【札幌】ペトロ監督、「アメとムチ」でチーム強化「広島と浦和の最初の時よりもいい状態」

スポーツ報知
大声で選手に指示を出すペトロヴィッチ監督(中央)

 J1北海道コンサドーレ札幌のミハイロ・ペトロヴィッチ監督(60)が「アメとムチ」を実践し、強化を図る。沖縄・金武町キャンプ2日目の16日、2部制で練習を本格化。午前中はほぼ無休でボールを使いながら2時間走り続けるきついメニューを課しつつ、終了後は選手たちにレモンキャンディーを配り、場を和ませた。午後も夕暮れまで約2時間の練習。ピッチでは厳しさを植え付ける一方、選手の様子を細かく気を配る「ミシャ流」で向上に努める。

 疲れ切った様子でクールダウンのストレッチをする選手たちに、ペトロヴィッチ監督が次々と小さな袋を手渡した。その中身はアメ。「いい動きだった」など笑顔で声をかけながら配り、午前練習を終えた。DF福森晃斗(25)は「レモン味でした」と過酷な練習の中での一服の清涼剤を喜んだ。

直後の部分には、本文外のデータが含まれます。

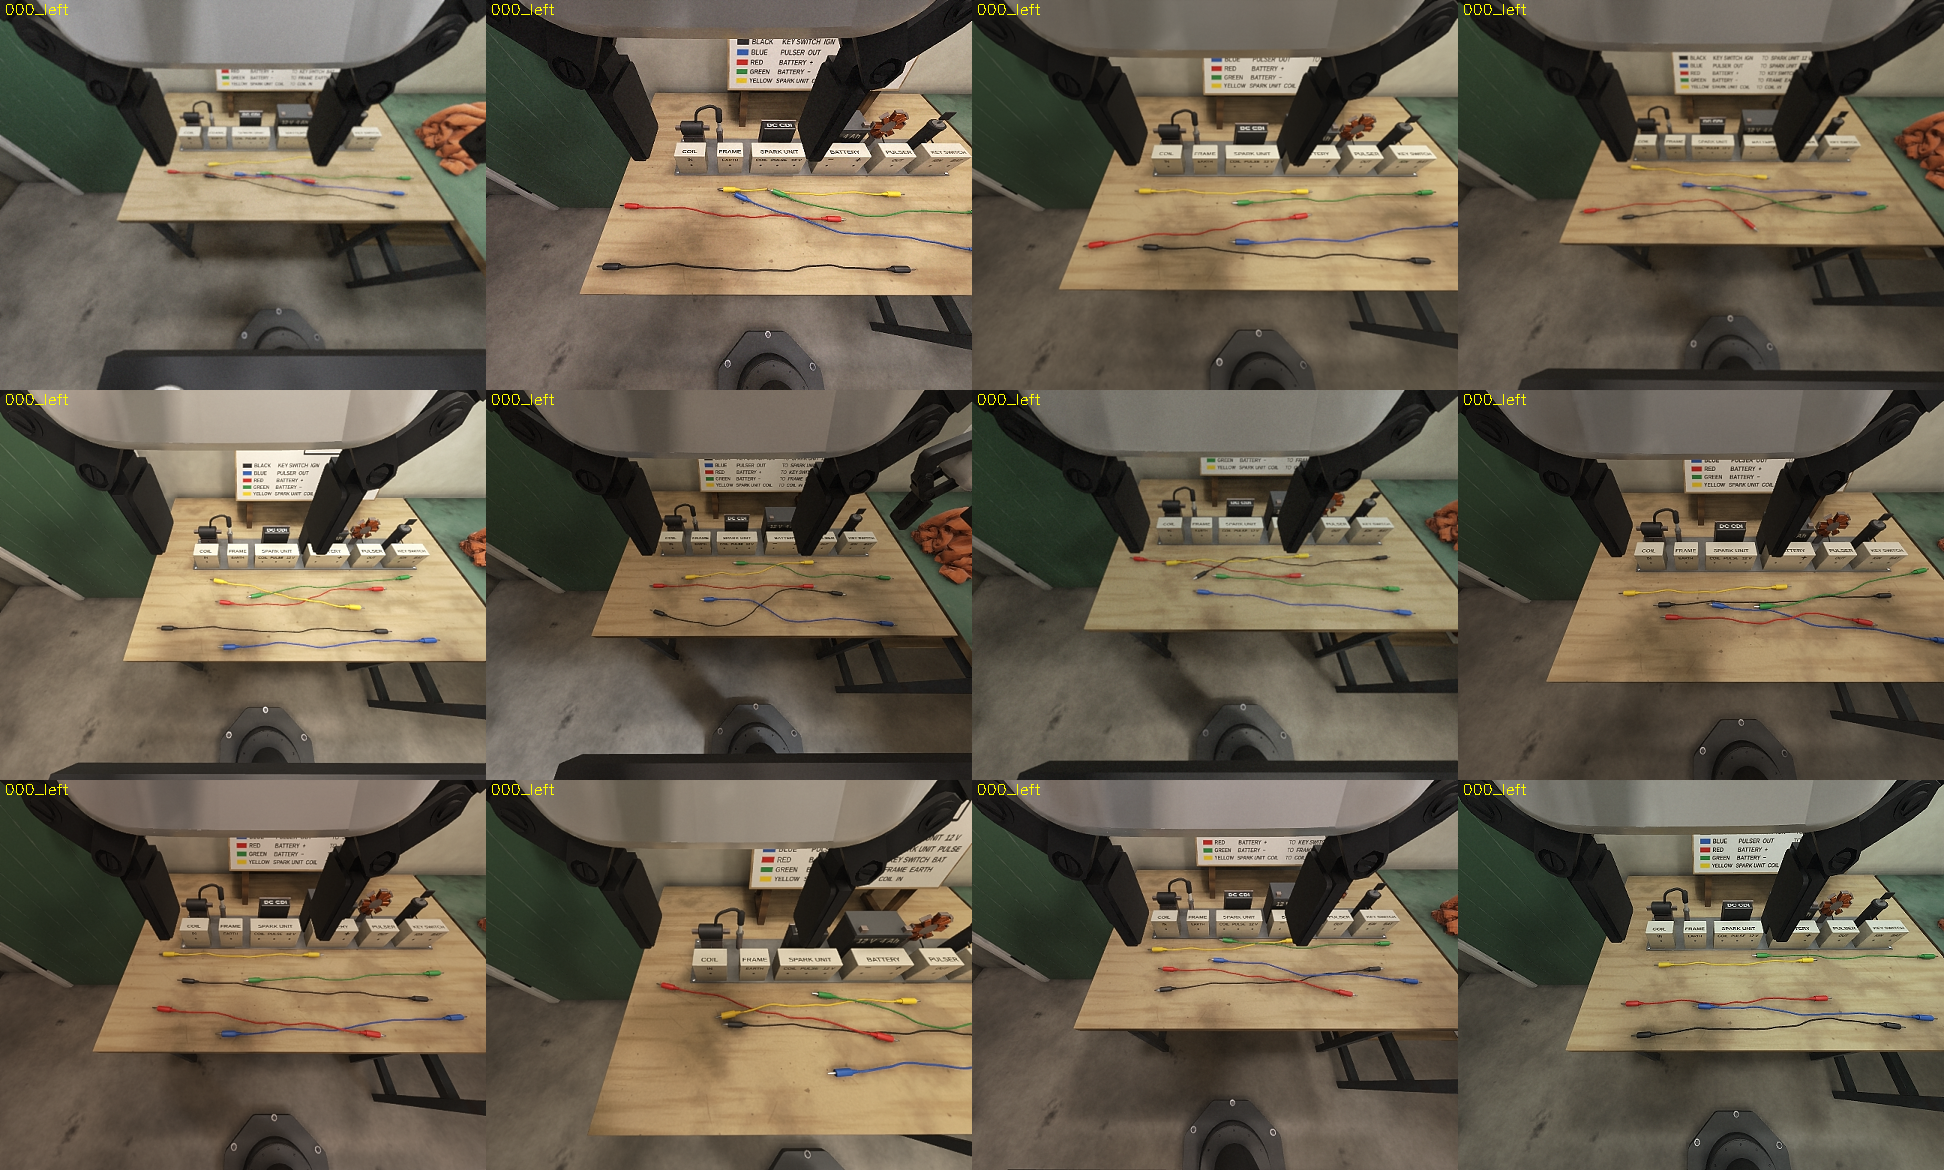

 まさに「アメとムチ」だ。午前は8人ずつ3チームに分かれ、ミニゲームを行った。2チームが戦う間、残る8人はグラウンド脇で10分間、ダッシュを繰り返した。当初予定を30分上回る2時間を消化。午後も日が暮れるまで2時間、ピッチの4分の3を使ったゲームを実施。キャンプ2日目にして一気にペースは上がったが、指揮官は「サッカーというのはハードな仕事だから」と平然と口にした。

 チームをつぶさに観察し、硬軟を使い分けていく。17日間の沖縄キャンプでオフの予定はない。その代わり、この日は午前練習の疲労を考慮し、午後の開始を30分遅らせたよう、状態に応じて柔軟にメニューを変えていく。「始まったばかりだが選手はよくやっている。私が過去指揮した広島と浦和の最初の時よりもいい状態」と言い切った。シーズンに最良の形で入るための青写真は、しっかりと描かれている。

 ペトロヴィッチ監督は2日間、攻撃時におけるボールを保持していない「3人目の動き」にこだわり、細かい連係プレーを意識づけさせている。MF小野伸二(38)は「慣れない部分はあるが、ボールを使いながらなのでリズムも作りやすいし、きついけど楽しくやれている」と充実の表情。福森は「頭も使うし大変だけど、これが出来れば間違いなくうまくなる」と続けた。

 従来通り「3―4―2―1」のシステムを継続する今季、ミシャ(ペトロヴィッチ監督の愛称)の哲学を注入し、盤石の体制を整える。(砂田 秀人)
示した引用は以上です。